今年年初奶奶死于一场伤寒,没了唯一的挟制,祁夜长安越发不像话,将母亲给孙子预存的学费都给败光了。好在先生看祁夜辰是个好苗子,一直没放弃教他。
近几日父亲不知道惹了什么事,招来官兵询问了好几次,祁夜辰隔着门隐隐听到几个词,“卖/国贼”“国宝”“赶紧交代。”
待官兵走后,祁夜辰瞪着乌溜溜的眼睛问父亲,“父亲,他们来干嘛?”
祁夜长安低头看着已长到胸口的儿子,伸手抱住他,“他们、他们冤枉父亲,那个姓棠的,惦记你母亲好多年,老早就想找个借口让父亲下大狱。”
今日白天,那群官兵又来了,这次似乎是掌握了有力证据,直接将父亲押走了,父亲大呼“冤枉!”而那些官兵丝毫不为所动。

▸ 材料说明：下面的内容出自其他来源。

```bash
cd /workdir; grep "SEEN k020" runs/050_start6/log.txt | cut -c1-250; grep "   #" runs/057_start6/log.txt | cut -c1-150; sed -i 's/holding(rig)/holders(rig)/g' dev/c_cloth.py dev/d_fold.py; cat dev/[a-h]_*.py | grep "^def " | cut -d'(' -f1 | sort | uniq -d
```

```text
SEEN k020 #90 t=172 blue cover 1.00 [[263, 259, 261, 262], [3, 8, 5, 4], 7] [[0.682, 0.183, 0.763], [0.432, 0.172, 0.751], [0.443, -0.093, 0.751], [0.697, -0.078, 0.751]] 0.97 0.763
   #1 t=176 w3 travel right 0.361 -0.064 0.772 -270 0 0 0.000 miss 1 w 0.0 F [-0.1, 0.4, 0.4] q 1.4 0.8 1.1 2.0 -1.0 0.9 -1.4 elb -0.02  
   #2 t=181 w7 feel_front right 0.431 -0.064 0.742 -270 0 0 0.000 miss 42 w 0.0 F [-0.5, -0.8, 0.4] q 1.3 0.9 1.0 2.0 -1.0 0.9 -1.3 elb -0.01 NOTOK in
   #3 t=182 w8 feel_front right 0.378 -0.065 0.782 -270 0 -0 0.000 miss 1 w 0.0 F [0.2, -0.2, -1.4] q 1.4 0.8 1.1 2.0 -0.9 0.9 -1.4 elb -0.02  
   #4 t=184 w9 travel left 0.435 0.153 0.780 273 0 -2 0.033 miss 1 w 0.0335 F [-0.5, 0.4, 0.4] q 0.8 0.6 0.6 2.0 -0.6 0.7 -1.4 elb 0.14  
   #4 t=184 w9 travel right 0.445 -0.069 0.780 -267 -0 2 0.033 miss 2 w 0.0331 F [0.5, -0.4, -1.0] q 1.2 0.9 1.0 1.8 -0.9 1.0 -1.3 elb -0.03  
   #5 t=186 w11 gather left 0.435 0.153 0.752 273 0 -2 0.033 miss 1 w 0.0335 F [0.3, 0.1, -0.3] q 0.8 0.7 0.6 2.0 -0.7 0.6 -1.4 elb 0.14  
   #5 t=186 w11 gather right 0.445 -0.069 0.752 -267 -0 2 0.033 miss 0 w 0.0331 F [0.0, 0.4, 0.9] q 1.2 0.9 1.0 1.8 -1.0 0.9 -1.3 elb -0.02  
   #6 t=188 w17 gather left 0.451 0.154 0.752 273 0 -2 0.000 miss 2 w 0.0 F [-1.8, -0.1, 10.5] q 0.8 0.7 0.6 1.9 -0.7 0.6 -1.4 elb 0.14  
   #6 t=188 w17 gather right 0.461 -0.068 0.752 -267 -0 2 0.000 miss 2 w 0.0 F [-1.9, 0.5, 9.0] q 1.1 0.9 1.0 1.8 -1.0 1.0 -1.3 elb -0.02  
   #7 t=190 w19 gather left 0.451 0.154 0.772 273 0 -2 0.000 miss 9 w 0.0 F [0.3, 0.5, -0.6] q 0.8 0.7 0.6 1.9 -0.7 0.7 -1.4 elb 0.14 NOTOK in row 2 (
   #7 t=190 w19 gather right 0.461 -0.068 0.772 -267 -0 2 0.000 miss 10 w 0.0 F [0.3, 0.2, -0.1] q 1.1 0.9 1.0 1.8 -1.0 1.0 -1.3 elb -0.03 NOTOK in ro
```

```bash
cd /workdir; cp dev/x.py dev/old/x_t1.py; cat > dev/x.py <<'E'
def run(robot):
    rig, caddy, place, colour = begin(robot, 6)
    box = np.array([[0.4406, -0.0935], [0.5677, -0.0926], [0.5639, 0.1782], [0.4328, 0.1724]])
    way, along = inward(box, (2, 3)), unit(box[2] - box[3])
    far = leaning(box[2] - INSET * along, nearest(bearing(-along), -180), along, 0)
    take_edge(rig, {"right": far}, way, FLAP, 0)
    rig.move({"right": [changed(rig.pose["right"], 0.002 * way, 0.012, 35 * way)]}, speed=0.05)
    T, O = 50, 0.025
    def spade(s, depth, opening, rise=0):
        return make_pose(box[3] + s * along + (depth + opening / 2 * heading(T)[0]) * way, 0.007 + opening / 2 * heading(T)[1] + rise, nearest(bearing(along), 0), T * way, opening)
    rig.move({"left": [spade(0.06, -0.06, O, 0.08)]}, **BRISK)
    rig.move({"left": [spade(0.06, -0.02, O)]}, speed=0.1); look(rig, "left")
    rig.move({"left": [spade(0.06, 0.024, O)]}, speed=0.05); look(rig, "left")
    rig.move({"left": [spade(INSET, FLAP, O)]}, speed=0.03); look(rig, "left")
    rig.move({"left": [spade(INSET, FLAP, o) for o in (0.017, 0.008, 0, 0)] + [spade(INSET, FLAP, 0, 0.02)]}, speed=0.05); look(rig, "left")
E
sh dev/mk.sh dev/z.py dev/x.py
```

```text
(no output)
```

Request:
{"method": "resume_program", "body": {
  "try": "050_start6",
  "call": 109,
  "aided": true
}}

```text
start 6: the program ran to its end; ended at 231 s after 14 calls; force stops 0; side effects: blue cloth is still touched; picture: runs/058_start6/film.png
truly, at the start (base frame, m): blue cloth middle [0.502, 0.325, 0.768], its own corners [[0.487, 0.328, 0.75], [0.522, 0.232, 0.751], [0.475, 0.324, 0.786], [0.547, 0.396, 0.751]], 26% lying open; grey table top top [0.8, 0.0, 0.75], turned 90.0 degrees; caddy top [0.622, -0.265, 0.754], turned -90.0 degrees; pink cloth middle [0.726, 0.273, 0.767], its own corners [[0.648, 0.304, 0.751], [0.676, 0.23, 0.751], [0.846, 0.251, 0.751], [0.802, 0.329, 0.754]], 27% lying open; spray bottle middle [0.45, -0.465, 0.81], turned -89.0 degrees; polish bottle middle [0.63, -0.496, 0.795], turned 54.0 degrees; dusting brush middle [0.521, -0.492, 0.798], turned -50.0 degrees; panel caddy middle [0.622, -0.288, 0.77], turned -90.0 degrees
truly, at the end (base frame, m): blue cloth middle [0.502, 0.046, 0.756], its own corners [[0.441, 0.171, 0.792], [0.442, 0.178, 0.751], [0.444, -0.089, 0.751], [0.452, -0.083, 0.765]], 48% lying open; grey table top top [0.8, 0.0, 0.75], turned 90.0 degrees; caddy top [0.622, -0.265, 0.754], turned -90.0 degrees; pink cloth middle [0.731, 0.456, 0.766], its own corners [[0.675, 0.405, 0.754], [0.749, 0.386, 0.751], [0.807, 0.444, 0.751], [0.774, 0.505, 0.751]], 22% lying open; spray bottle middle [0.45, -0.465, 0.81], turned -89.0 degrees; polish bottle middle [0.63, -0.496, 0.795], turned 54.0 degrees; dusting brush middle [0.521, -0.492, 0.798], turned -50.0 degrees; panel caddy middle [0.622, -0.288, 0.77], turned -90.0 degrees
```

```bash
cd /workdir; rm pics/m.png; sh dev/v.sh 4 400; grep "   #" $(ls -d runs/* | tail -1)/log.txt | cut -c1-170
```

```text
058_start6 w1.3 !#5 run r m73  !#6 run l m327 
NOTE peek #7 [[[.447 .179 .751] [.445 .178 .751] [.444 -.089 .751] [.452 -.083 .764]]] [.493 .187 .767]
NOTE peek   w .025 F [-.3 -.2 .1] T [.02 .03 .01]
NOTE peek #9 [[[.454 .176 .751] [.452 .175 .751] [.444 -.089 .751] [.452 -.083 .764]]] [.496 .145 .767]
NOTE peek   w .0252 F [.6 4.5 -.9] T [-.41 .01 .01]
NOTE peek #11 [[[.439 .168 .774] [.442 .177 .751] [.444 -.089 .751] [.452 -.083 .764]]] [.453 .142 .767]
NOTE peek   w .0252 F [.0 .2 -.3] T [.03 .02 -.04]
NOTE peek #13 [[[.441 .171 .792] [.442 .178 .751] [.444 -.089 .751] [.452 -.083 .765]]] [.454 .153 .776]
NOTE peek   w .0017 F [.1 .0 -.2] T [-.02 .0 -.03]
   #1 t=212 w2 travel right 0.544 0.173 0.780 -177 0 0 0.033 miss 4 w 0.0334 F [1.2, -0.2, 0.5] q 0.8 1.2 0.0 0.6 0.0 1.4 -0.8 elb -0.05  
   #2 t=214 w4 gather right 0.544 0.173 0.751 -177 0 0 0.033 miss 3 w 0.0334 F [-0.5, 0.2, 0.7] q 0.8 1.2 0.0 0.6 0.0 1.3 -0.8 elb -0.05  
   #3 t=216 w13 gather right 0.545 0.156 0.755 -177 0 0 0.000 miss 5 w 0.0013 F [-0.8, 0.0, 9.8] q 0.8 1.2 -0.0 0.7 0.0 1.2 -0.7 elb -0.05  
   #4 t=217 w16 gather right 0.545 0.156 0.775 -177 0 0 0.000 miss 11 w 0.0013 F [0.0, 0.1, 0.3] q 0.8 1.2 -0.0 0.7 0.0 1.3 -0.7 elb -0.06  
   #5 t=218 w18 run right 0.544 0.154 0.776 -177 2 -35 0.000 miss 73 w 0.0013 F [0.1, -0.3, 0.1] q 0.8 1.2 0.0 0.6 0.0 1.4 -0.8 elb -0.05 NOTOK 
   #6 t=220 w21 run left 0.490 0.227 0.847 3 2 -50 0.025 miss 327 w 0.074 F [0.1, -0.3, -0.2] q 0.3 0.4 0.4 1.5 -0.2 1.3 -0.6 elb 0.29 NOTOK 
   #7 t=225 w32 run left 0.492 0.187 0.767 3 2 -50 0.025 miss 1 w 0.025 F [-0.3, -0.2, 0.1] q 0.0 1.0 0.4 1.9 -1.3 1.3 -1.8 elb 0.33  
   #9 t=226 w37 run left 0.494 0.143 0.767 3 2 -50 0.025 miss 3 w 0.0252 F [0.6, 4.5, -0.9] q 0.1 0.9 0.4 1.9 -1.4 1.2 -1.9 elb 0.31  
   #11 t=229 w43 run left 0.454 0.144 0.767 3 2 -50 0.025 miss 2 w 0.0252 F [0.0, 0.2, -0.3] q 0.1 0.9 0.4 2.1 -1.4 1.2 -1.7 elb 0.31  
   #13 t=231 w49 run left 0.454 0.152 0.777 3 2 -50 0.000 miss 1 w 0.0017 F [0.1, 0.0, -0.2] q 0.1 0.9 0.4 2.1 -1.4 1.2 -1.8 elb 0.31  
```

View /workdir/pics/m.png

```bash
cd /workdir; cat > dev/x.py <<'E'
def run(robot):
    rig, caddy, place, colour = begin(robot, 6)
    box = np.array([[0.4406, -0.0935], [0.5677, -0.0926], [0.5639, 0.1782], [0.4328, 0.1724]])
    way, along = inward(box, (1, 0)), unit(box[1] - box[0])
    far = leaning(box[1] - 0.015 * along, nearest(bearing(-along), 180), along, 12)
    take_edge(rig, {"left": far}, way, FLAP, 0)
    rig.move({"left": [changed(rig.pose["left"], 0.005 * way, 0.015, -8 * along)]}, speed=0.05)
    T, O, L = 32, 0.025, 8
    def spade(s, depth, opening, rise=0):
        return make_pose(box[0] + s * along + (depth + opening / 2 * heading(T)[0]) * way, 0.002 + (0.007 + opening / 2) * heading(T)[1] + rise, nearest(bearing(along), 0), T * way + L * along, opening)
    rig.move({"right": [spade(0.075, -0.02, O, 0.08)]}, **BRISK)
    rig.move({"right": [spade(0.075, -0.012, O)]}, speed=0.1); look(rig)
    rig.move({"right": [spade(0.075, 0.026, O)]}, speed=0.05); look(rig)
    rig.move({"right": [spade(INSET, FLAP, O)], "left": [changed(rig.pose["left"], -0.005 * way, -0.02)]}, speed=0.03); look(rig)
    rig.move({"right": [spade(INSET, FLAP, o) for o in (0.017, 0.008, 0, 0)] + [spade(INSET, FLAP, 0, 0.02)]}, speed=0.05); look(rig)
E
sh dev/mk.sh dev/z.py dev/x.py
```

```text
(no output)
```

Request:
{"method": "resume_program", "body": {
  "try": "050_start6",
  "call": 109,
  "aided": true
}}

为首的那个官有颗红色的眉间痣,衬的他慈眉善目,毫无官兵的杀伐之气。
这个人他认识,他就是父亲口中那个“姓棠的”,之前母亲在时,他常来家里,送米送面有时候还会给母亲塞钱,母亲喊他棠大哥,而父亲虽然瞧着生气,却从来没有制止过,只等那个人走了以后,让母亲把钱上交。
母亲离家出走的那一夜,这个“姓棠的”来找过父亲,他话都没有一句,直接先给了父亲一巴掌。父亲瘪着嘴只敢朝他背影啐一口,然后抱着小小辰说,“他们当官的没一个好东西,和人家老婆不清不楚,还动辄就打人。”
那时候祁夜辰还没有明确的是非观,他隐隐约约觉得不是这样,但架不住邻里亲戚常年议论母亲作风不检点。而刚刚那人扇到父亲脸上的那一巴掌彻底将他送到了对立面,在孩子心里,只要父母不是禽兽不如,他们总是天然的依赖和倾向他们。
祁夜长安虽然整天浑浑噩噩,败光了祁夜家大半财产,但他对唯一的儿子祁夜辰是好的。他会把小小辰抱在肩头逛灯会、给他刻木头小鹰。父亲别的不行却写得一手好字,每年过年都会给学堂送一副春联,那是小小辰最荣耀的时刻,同窗都会看着春联赞扬他有一个好父亲。
祁夜长安被那官兵将胳膊反扭到身后,嘴上骂个不停,“你就是公报私仇,你就是惦记着阿莹,哈哈哈哈哈,你没指望了,那个婊子跑到香港舔了个有钱人,你没指望啦,杀了我你也没指望!”
原来又是母亲惹出的风流债。
母亲走后,父亲每天都在哭诉母亲的罪行,祁夜辰一开始并不赞同,后来大家都这么传,他也慢慢放弃了对母亲的辩解。
祁夜辰站在门口定定的看着父亲和那群官兵,其中一个狗腿子冲那位棠大人笑道,“要不要把这孩子一并抓了,你瞧他那眼神恶狠狠地,怕以后……”
斩草除根,株连九族,一定程度上也是永绝后患。
但那棠大人似乎并不赞同,他摆了摆手,“子不担父罪,这是他的个人罪行。”
底下一片奉承道,“棠大人真是青天大老爷,大善人。”
祁夜辰一直面无表情的脸忽然浮起一丝嘲讽的笑。
当日下午,一群官兵便冲进府门,烧杀抢掠,祁夜辰从后门出逃,被他们追至深夜。
看着满院子的荒凉和被扫荡一空的屋子,祁夜辰对父亲的话慢慢信服。
那姓棠的果真不是个好东西,上午假惺惺的说子不担父罪,下午便让人追杀他,还将祁夜府洗劫一空。
祁夜辰将那颗金钱树找了片土重新栽下,并在树前立誓:长大后,勇攀高官赫路,绝不轻易为人鱼肉!